Resisting the Rise of the Bots
Illustrator: Boris Séméniako

In the next 10 years the AI education market is projected to reach between $112 billion and $127 billion — more than double the federal government’s entire K–12 education budget. Tech executives, administrators, and even some teacher union leaders are urging educators to utilize AI for everything from lesson planning to giving feedback, and to teach students how to use AI “ethically.” Rethinking Schools has not climbed aboard the AI bandwagon.
In his piece “Educators Over AI: Because No Bot Can Build a Beloved Classroom,” Rethinking Schools editor Jesse Hagopian details how “the real work of teaching and learning cannot be automated.” Rachel Franz and Susan Linn focus on the dangers AI toys pose to young children.
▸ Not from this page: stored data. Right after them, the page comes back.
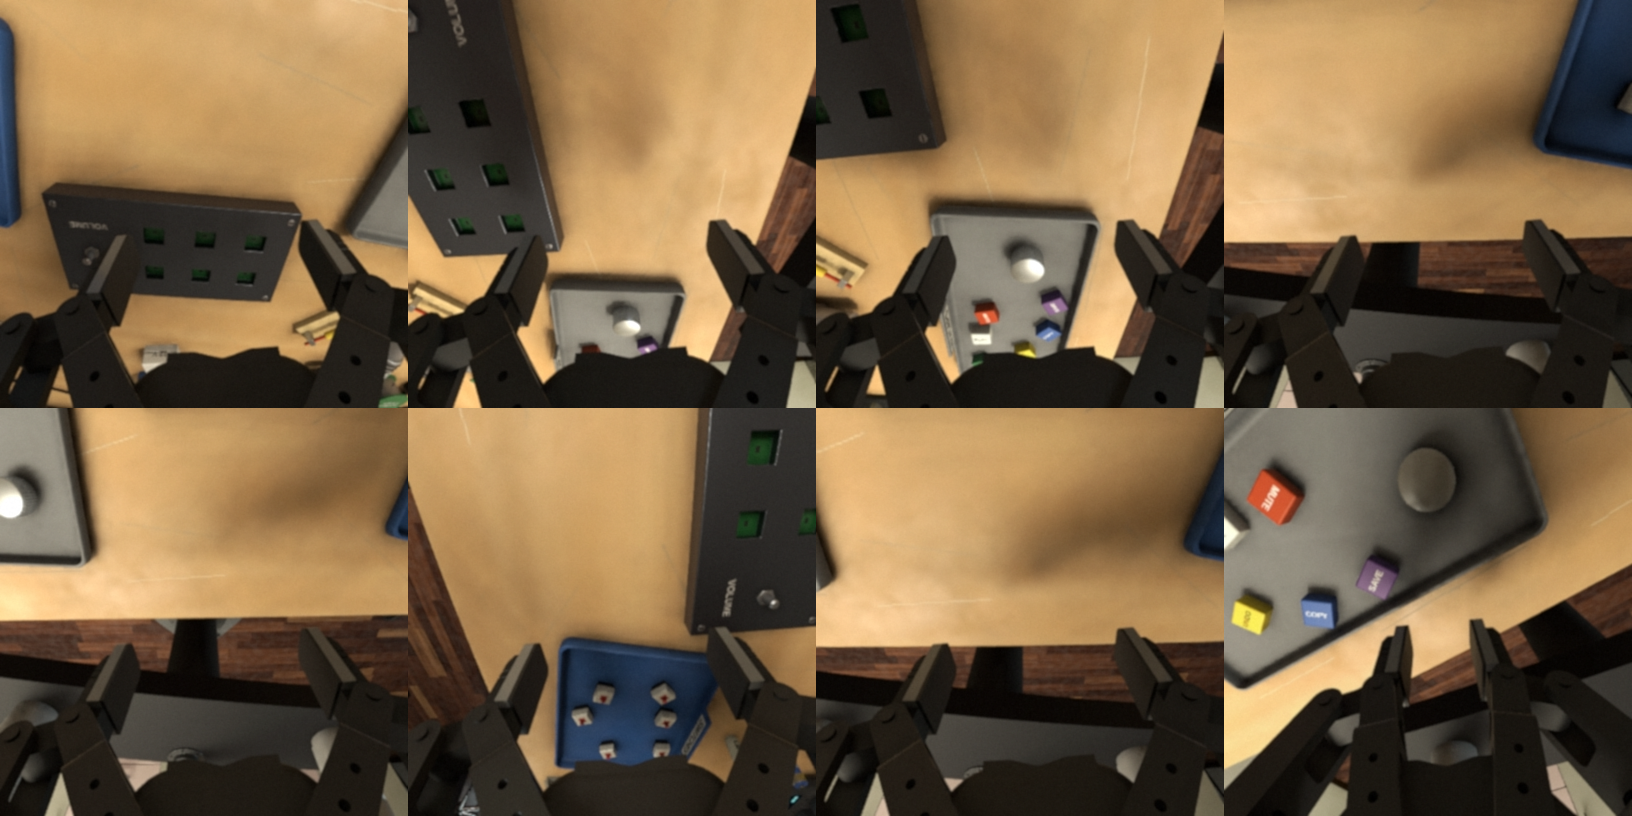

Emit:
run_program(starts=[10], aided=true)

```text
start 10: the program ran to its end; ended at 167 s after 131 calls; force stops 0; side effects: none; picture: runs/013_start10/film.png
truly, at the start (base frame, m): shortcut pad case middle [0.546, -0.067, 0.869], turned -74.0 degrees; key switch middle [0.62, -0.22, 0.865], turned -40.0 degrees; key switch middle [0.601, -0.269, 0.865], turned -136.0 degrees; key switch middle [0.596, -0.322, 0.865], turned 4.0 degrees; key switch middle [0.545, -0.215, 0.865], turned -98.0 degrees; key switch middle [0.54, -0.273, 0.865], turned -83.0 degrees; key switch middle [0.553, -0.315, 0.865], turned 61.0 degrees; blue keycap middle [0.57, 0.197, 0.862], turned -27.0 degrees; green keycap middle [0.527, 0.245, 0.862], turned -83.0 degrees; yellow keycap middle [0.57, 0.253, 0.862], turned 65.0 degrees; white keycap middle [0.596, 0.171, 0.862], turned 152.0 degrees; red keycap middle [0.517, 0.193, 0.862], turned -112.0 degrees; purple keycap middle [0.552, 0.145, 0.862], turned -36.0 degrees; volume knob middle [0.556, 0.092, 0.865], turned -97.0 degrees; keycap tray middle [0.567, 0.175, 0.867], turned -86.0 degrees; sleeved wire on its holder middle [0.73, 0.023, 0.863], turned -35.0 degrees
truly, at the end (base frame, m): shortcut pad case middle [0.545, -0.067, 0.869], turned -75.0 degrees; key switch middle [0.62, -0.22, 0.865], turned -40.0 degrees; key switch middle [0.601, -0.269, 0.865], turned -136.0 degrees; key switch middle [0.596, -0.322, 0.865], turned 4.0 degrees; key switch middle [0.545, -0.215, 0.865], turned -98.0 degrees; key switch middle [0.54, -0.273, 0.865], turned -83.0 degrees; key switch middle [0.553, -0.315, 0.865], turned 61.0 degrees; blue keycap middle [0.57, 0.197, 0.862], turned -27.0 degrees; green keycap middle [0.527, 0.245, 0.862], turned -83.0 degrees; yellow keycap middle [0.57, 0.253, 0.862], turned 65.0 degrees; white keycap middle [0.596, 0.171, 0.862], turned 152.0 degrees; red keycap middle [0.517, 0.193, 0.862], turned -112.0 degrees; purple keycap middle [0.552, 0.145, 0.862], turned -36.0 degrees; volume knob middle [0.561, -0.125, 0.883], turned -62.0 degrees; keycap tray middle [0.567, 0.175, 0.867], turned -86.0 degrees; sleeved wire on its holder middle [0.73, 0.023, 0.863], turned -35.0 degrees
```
Rethinking Schools editor Ursula Wolfe-Rocca writes in her open letter to educators that “in this time of ascendant authoritarianism” it is especially important to build our pedagogy on human relationships and not “outsource any more of our humanity to tech billionaires.” And Anne Lutz Fernandez takes on many of the arguments encouraging educators to embrace AI, reminding us that “AI’s health and environmental costs alone mean there may be no such thing as ethical AI use.”
We would love to live in a world where advances in technology change our lives and schools for the better, rather than enrich corporate executives at the expense of children and educators. But that is not the world we live in, and AI cannot get us there. Only organized human beings can do that.